A large majority of my music is in CDs ripped to FLAC.  The remainder is purchases from 7Digital in FLAC, a few HDTracks purchases in FLAC, some MP3s from Amazon and some AACs from iTunes.

I went through the effort of converting my FLACs to Ogg Vorbis at vbr q 8.0 (probably overkill) for use locally on my phone.

I'm a fan of Ogg Vorbis for it's great Linux support, the open source reference encoder and me liking Vorbis comments.

Well, the wife and kids bought me an Amazon Echo for Father's Day.  In order to use voice command to play music, I need to upload my music to Amazon's cloud.  And Amazon's cloud only accepts MP3s and AAC files.

I took some FLACs and encoded them to AAC using Foobar2000 with the QAAC plugin set at vbr q 109 (again probably overkill) and sent them off to the Amazon cloud and the Echo happily played them.

If I have achieved transparency, I assume there is no difference listening to an AAC file vs an Ogg Vorbis file.  They both support ReplayGain and Gapless playback.

I understand there are technical difference such as  ID3 Tags vs Vorbis Comments, but that kind of stuff doesn't affect my listening to music.

Am I missing anything in using AAC over Ogg Vorbis.

And, for the curious.  I contacted Amazon tech support and confirmed that Amazon does not do a "match" against what they sell.  It uploads everything and plays the exact file you upload.  So, my uploaded AAC file is not being replaced by an Amazon MP3 file.  Which is exactly what I want.

Re: Ogg vs AAC

Reply #1
What use is Vorbis if your device/cloud service can't play it?
What have ID3 tags got to do with AAC/Vorbis?

And given you seem to favour very high bitrates and you have lossless sources, you really can't go wrong. What was the question again?

Re: Ogg vs AAC

Reply #2
Well, it seems that you've got the wrong gift  :D  Me personally, don't like this kind of "high tech" junk. As far as I understand, it's a kind of portable speaker, and i'm shure the sound is "amazing". The most horrible thing, is that they force the customers to use only certain audio formats, which is kind of monopolism.

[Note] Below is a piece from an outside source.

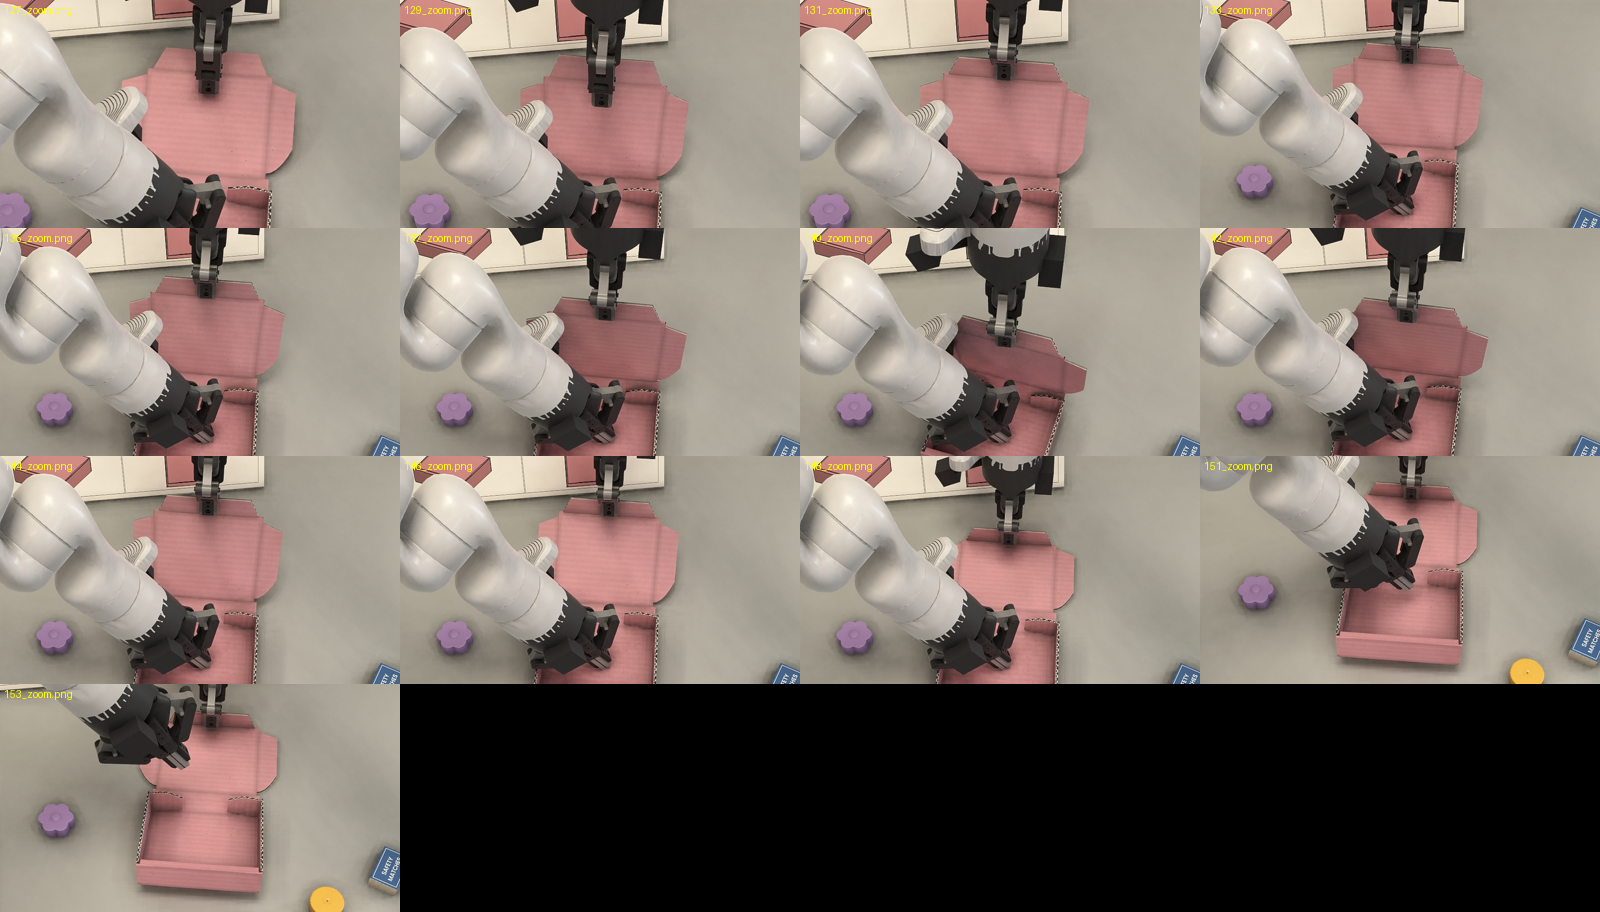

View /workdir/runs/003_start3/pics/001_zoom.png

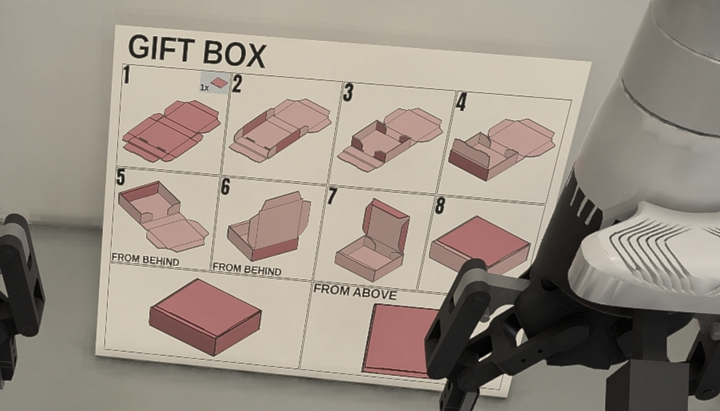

By the way, my music is also in Vorbis format, but i'm using Q7 preset. I couldn't find any differences between Q7 and Q8, except the excess of file size.

Re: Ogg vs AAC

Reply #3
What use is Vorbis if your device/cloud service can't play it?
What have ID3 tags got to do with AAC/Vorbis?

And given you seem to favour very high bitrates and you have lossless sources, you really can't go wrong. What was the question again?

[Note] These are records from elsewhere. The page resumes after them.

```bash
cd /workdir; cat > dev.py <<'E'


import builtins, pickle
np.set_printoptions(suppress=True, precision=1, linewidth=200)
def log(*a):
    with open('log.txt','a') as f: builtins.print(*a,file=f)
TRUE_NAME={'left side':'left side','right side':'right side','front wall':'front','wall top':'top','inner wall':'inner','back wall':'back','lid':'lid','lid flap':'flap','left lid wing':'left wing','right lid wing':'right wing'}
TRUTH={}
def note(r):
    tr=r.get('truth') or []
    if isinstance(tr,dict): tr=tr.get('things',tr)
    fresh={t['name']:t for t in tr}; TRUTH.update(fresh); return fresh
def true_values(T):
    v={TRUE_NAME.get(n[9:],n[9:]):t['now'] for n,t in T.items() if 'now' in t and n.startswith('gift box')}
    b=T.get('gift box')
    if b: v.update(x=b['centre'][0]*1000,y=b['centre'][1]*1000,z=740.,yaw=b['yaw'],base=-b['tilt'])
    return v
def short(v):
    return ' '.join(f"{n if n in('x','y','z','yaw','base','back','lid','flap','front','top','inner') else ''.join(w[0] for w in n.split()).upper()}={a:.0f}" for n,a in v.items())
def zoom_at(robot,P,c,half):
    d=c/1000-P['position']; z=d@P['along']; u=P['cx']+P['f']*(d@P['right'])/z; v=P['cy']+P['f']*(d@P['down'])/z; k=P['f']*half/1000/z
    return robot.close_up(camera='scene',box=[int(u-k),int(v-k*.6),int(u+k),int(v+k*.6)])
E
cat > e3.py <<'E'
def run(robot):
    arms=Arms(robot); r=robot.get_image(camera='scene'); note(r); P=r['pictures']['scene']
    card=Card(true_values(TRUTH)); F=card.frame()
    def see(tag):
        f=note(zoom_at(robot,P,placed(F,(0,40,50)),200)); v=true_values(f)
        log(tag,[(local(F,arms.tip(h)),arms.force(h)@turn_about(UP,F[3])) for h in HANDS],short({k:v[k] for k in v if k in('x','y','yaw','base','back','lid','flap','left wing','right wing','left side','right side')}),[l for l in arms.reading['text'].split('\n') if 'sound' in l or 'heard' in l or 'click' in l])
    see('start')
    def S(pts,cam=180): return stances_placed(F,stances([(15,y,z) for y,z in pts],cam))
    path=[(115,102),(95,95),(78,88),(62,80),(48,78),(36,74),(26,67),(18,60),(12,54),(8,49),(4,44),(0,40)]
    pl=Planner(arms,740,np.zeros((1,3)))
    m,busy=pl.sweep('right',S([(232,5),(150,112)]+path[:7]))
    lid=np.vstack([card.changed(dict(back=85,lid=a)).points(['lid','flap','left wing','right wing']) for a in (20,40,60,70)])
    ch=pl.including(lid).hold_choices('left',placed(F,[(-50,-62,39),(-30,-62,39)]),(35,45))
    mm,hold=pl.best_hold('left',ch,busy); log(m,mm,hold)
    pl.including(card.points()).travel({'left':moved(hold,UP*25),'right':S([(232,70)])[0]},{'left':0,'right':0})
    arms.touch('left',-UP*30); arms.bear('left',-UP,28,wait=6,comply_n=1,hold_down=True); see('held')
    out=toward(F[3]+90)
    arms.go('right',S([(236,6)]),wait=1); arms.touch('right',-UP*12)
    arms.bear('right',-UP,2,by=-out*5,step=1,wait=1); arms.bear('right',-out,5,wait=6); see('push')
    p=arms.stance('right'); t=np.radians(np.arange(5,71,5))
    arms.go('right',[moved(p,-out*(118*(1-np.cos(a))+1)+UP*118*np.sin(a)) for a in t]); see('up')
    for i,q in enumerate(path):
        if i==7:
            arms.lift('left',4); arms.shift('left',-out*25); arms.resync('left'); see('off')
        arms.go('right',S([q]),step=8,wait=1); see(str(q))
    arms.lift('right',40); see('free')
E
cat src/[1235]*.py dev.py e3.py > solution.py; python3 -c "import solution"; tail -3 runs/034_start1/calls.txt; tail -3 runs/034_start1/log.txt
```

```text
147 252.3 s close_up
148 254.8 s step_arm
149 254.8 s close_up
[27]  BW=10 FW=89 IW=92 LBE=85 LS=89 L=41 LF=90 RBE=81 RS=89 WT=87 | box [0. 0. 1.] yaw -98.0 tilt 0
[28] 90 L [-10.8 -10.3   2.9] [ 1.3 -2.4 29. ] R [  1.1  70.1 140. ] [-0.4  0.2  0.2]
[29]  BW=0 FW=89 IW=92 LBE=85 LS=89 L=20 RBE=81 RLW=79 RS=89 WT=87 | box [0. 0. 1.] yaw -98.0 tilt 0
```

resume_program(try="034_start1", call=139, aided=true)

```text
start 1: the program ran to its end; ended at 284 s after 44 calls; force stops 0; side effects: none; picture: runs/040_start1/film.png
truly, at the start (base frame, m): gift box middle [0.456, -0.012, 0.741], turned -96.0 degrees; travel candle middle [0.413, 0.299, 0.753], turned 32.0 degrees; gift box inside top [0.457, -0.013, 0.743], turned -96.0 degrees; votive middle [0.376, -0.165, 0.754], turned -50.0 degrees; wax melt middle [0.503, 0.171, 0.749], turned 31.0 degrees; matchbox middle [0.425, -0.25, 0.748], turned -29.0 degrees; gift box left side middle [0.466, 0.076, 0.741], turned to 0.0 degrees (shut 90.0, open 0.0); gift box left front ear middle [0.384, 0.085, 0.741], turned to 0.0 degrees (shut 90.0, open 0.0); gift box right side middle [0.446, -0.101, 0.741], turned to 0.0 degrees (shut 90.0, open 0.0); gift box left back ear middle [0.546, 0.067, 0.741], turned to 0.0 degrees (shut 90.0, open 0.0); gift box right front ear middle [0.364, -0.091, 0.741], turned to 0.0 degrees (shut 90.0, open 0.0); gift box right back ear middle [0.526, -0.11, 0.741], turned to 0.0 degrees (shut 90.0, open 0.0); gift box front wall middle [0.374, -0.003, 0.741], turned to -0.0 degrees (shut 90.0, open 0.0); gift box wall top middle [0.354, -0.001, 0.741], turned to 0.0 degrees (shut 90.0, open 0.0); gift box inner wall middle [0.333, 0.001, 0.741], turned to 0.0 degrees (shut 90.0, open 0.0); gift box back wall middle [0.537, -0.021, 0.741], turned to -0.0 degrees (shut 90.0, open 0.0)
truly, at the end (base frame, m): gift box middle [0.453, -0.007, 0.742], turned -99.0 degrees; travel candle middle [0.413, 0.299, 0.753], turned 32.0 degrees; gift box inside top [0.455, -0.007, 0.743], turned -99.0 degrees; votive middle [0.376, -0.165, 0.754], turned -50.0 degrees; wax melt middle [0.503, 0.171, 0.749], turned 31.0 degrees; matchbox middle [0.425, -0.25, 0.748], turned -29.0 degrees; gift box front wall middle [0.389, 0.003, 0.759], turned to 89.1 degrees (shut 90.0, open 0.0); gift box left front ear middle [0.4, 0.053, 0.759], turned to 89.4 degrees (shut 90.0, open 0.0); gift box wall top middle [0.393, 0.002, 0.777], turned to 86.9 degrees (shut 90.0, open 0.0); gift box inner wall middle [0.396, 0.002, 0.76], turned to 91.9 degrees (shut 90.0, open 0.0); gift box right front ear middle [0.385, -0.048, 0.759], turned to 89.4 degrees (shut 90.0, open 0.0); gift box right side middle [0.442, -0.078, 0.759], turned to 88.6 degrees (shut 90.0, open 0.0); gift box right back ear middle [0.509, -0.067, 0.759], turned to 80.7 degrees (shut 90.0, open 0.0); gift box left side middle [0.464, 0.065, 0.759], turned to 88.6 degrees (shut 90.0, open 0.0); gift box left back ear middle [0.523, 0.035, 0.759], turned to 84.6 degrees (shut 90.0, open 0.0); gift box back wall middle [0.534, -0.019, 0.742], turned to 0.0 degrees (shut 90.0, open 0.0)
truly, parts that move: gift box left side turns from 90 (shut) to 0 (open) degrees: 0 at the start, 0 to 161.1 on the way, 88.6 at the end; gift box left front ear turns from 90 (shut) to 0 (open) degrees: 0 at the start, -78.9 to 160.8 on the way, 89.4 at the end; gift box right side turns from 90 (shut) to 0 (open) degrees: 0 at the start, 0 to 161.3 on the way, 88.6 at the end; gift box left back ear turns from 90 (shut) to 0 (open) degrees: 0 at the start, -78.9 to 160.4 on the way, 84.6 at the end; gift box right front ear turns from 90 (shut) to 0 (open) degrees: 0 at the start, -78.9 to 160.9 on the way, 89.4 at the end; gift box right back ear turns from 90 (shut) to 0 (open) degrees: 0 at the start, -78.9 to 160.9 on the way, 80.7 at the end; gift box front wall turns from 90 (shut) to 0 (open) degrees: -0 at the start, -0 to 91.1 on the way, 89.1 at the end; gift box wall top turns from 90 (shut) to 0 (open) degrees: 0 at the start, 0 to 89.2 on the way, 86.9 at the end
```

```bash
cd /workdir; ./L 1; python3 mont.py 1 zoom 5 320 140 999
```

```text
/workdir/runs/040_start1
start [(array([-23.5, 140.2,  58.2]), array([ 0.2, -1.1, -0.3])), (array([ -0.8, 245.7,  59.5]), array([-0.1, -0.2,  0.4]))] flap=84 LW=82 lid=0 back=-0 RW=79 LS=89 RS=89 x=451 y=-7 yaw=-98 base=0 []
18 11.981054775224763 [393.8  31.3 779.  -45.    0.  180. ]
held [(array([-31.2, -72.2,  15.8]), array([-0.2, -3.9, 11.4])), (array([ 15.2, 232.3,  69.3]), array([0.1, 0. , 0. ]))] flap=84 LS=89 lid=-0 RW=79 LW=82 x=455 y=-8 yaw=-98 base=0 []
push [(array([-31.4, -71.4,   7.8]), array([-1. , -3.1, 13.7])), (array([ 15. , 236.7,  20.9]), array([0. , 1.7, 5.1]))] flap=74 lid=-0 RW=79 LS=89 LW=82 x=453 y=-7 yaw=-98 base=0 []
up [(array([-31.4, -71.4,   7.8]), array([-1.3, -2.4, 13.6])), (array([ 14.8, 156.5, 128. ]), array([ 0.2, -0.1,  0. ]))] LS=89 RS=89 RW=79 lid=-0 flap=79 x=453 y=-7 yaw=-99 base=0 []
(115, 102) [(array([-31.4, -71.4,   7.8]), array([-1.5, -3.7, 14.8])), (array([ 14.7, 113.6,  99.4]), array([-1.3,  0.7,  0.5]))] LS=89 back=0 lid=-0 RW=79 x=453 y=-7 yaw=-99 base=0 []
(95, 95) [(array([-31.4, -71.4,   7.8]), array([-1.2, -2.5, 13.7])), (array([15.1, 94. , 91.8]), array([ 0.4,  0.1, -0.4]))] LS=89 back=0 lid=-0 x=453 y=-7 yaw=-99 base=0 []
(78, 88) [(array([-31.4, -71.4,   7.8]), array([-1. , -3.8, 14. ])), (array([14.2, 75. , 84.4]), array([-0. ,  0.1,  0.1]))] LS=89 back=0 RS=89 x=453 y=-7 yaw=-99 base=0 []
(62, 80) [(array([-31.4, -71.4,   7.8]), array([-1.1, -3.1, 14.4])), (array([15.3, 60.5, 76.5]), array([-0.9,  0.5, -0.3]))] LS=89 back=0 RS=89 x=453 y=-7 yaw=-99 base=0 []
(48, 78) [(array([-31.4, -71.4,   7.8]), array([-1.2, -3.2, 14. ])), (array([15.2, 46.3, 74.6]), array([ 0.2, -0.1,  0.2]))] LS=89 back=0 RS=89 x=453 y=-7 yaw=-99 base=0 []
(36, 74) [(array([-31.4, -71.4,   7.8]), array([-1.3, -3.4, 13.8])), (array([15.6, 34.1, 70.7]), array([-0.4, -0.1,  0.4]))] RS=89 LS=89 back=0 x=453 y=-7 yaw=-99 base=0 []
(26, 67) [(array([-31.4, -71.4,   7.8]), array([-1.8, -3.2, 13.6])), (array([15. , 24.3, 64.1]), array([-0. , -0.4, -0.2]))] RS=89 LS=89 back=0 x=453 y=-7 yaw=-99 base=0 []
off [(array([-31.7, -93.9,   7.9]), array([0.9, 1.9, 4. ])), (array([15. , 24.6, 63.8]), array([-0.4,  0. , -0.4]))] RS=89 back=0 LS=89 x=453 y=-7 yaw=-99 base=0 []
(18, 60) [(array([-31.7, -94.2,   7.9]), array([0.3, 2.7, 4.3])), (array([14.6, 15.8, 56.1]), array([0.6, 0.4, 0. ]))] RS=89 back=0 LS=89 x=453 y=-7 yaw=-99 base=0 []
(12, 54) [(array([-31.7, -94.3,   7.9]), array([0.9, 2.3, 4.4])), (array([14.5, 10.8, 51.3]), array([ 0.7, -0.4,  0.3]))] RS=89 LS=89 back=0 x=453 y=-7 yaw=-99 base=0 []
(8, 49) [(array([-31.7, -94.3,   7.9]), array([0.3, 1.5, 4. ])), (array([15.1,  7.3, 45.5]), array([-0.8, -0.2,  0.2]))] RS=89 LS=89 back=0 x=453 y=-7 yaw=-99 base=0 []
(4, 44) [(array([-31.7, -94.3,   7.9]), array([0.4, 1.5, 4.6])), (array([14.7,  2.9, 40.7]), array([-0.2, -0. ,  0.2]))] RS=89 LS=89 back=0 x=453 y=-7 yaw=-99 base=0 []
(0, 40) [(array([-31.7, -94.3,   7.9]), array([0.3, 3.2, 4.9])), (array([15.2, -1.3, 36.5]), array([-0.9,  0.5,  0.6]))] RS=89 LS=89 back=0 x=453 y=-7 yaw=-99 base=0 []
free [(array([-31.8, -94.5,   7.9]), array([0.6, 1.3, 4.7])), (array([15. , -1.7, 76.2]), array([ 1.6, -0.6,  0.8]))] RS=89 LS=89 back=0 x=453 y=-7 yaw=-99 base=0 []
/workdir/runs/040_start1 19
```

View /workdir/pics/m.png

I have often wondered why so many different lossy formats exist.  Each one seems to solve a slightly different problem that doesn't affect me.

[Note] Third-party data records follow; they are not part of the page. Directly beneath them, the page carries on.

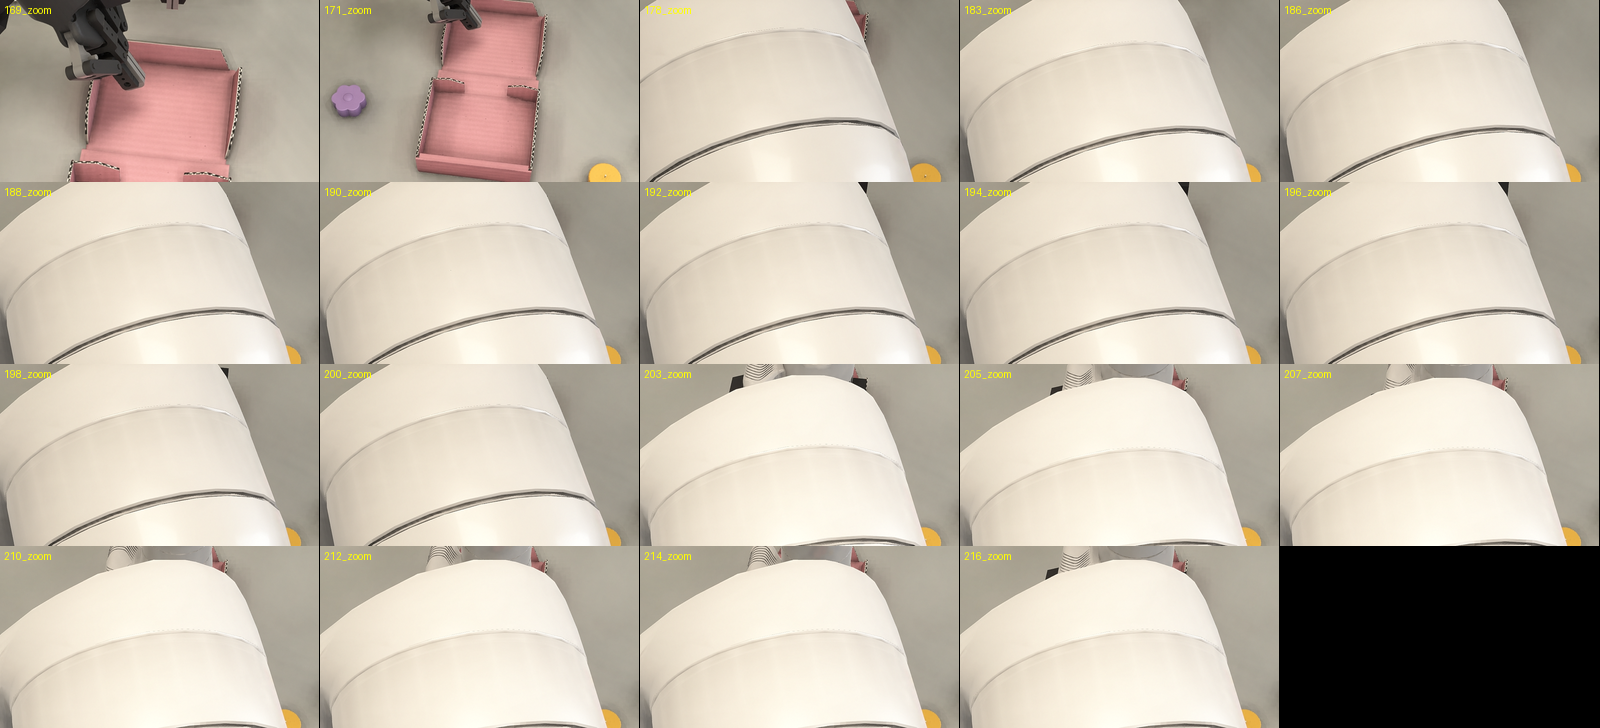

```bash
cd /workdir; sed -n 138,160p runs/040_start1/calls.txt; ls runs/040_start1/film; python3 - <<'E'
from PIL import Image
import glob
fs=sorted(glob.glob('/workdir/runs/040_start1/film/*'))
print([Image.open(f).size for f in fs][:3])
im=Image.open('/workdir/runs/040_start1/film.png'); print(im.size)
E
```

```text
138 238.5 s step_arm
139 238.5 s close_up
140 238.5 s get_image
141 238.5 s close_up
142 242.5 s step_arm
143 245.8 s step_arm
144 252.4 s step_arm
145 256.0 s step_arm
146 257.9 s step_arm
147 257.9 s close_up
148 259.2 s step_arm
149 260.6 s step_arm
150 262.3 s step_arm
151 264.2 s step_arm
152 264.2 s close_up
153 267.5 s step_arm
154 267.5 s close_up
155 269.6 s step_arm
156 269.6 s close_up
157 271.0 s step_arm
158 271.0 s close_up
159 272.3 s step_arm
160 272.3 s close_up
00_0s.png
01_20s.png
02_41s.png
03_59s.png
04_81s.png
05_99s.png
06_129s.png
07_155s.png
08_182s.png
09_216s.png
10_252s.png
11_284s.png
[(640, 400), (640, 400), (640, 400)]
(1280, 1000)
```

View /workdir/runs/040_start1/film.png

I guess you could say I favor very high bitrates.  But that's out of sheer laziness.  Most music is sold at 256K or better.  I ABXed that bitrate, achieved transparency and just went with it.  I was too lazy to try to achieve transparency at a lower bitrate.  256K is allows me to listen and enjoy my music without always wondering if it might have sounded better at some higher bitrate, since I ABXed a ton of songs at that bitrate.  And storage is cheap, so why not?

Re: Ogg vs AAC

Reply #4
Well, it seems that you've got the wrong gift  :D  Me personally, don't like this kind of "high tech" junk. As far as I understand, it's a kind of portable speaker, and i'm shure the sound is "amazing". The most horrible thing, is that they force the customers to use only certain audio formats, which is kind of monopolism. By the way, my music is also in Vorbis format, but i'm using Q7 preset. I couldn't find any differences between Q7 and Q8, except the excess of file size.

I'm liking the Echo a lot.  It's nice to walk into my room and say "Alexa, play Queen" and it just starts shuffling all my Queen songs.

The effort of converting everything to AAC really isn't an effort.  I wrote a script a while ago that will run through my music library and convert all the FLACs to ogg in a separate folder structure and if it finds AAC or MP3 files, to simply copy them over.  So, I can kick off the script and just let it run overnight.  The next morning I can dump it into Amazon's cloud.

That's one of the great things about a lossless format.  You can convert it to anything.